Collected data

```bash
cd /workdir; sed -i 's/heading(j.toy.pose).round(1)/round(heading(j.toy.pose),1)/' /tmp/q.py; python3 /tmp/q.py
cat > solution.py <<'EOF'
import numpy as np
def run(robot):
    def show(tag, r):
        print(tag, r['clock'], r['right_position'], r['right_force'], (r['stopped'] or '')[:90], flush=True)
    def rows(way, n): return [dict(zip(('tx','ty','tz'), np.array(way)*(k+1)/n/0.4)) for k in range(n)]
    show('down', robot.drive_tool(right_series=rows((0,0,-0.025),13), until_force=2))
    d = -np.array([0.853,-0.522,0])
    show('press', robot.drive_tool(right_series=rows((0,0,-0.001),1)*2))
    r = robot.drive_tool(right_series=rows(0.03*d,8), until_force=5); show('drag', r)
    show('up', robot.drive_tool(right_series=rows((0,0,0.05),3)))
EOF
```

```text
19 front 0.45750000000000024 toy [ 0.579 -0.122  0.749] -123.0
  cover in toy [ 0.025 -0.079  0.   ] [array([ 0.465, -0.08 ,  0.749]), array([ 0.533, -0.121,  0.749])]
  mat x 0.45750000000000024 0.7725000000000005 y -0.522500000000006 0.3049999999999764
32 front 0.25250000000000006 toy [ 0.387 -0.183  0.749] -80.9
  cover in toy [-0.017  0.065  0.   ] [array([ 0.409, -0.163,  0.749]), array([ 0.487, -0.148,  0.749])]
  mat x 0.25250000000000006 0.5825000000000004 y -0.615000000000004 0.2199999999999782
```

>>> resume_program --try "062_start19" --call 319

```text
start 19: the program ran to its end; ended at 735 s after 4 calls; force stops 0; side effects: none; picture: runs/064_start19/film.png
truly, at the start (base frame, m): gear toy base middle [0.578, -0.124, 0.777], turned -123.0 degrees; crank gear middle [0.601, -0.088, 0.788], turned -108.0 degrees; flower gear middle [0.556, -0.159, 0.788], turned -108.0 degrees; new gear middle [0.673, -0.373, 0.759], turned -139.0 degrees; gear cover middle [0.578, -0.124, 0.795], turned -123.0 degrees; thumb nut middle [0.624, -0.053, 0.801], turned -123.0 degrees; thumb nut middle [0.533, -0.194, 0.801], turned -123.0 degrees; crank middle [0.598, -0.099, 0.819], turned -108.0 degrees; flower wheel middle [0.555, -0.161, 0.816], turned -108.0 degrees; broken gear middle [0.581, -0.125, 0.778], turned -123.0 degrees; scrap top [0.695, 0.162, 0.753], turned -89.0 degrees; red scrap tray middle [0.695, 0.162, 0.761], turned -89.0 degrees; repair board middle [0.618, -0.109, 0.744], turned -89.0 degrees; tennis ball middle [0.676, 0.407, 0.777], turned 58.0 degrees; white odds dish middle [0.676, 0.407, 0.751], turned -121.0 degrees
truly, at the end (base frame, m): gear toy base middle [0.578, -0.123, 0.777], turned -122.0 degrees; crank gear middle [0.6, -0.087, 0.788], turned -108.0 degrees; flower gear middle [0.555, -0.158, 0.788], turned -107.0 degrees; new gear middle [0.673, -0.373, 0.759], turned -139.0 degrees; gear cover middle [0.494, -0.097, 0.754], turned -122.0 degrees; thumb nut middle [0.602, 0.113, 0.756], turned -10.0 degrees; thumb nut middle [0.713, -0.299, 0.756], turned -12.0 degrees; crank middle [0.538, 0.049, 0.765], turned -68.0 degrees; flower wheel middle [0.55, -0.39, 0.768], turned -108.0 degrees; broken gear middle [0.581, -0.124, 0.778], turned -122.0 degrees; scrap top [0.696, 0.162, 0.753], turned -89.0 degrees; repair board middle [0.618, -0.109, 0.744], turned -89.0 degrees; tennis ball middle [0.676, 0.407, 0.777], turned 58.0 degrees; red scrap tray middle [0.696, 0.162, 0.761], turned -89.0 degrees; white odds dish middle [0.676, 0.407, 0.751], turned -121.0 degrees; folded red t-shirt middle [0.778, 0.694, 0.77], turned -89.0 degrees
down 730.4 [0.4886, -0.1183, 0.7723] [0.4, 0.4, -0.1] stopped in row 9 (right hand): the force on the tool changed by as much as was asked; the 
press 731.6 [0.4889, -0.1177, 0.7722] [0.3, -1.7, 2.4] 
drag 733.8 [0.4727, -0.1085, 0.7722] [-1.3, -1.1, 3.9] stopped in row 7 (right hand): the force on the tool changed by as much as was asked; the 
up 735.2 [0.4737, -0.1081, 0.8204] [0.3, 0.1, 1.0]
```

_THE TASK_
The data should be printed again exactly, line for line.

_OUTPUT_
```bash
cd /workdir; sed -i 's/heading(j.toy.pose).round(1)/round(heading(j.toy.pose),1)/' /tmp/q.py; python3 /tmp/q.py
cat > solution.py <<'EOF'
import numpy as np
def run(robot):
    def show(tag, r):
        print(tag, r['clock'], r['right_position'], r['right_force'], (r['stopped'] or '')[:90], flush=True)
    def rows(way, n): return [dict(zip(('tx','ty','tz'), np.array(way)*(k+1)/n/0.4)) for k in range(n)]
    show('down', robot.drive_tool(right_series=rows((0,0,-0.025),13), until_force=2))
    d = -np.array([0.853,-0.522,0])
    show('press', robot.drive_tool(right_series=rows((0,0,-0.001),1)*2))
    r = robot.drive_tool(right_series=rows(0.03*d,8), until_force=5); show('drag', r)
    show('up', robot.drive_tool(right_series=rows((0,0,0.05),3)))
EOF
```

```text
19 front 0.45750000000000024 toy [ 0.579 -0.122  0.749] -123.0
  cover in toy [ 0.025 -0.079  0.   ] [array([ 0.465, -0.08 ,  0.749]), array([ 0.533, -0.121,  0.749])]
  mat x 0.45750000000000024 0.7725000000000005 y -0.522500000000006 0.3049999999999764
32 front 0.25250000000000006 toy [ 0.387 -0.183  0.749] -80.9
  cover in toy [-0.017  0.065  0.   ] [array([ 0.409, -0.163,  0.749]), array([ 0.487, -0.148,  0.749])]
  mat x 0.25250000000000006 0.5825000000000004 y -0.615000000000004 0.2199999999999782
```

>>> resume_program --try "062_start19" --call 319

```text
start 19: the program ran to its end; ended at 735 s after 4 calls; force stops 0; side effects: none; picture: runs/064_start19/film.png
truly, at the start (base frame, m): gear toy base middle [0.578, -0.124, 0.777], turned -123.0 degrees; crank gear middle [0.601, -0.088, 0.788], turned -108.0 degrees; flower gear middle [0.556, -0.159, 0.788], turned -108.0 degrees; new gear middle [0.673, -0.373, 0.759], turned -139.0 degrees; gear cover middle [0.578, -0.124, 0.795], turned -123.0 degrees; thumb nut middle [0.624, -0.053, 0.801], turned -123.0 degrees; thumb nut middle [0.533, -0.194, 0.801], turned -123.0 degrees; crank middle [0.598, -0.099, 0.819], turned -108.0 degrees; flower wheel middle [0.555, -0.161, 0.816], turned -108.0 degrees; broken gear middle [0.581, -0.125, 0.778], turned -123.0 degrees; scrap top [0.695, 0.162, 0.753], turned -89.0 degrees; red scrap tray middle [0.695, 0.162, 0.761], turned -89.0 degrees; repair board middle [0.618, -0.109, 0.744], turned -89.0 degrees; tennis ball middle [0.676, 0.407, 0.777], turned 58.0 degrees; white odds dish middle [0.676, 0.407, 0.751], turned -121.0 degrees
truly, at the end (base frame, m): gear toy base middle [0.578, -0.123, 0.777], turned -122.0 degrees; crank gear middle [0.6, -0.087, 0.788], turned -108.0 degrees; flower gear middle [0.555, -0.158, 0.788], turned -107.0 degrees; new gear middle [0.673, -0.373, 0.759], turned -139.0 degrees; gear cover middle [0.494, -0.097, 0.754], turned -122.0 degrees; thumb nut middle [0.602, 0.113, 0.756], turned -10.0 degrees; thumb nut middle [0.713, -0.299, 0.756], turned -12.0 degrees; crank middle [0.538, 0.049, 0.765], turned -68.0 degrees; flower wheel middle [0.55, -0.39, 0.768], turned -108.0 degrees; broken gear middle [0.581, -0.124, 0.778], turned -122.0 degrees; scrap top [0.696, 0.162, 0.753], turned -89.0 degrees; repair board middle [0.618, -0.109, 0.744], turned -89.0 degrees; tennis ball middle [0.676, 0.407, 0.777], turned 58.0 degrees; red scrap tray middle [0.696, 0.162, 0.761], turned -89.0 degrees; white odds dish middle [0.676, 0.407, 0.751], turned -121.0 degrees; folded red t-shirt middle [0.778, 0.694, 0.77], turned -89.0 degrees
down 730.4 [0.4886, -0.1183, 0.7723] [0.4, 0.4, -0.1] stopped in row 9 (right hand): the force on the tool changed by as much as was asked; the 
press 731.6 [0.4889, -0.1177, 0.7722] [0.3, -1.7, 2.4] 
drag 733.8 [0.4727, -0.1085, 0.7722] [-1.3, -1.1, 3.9] stopped in row 7 (right hand): the force on the tool changed by as much as was asked; the 
up 735.2 [0.4737, -0.1081, 0.8204] [0.3, 0.1, 1.0]
```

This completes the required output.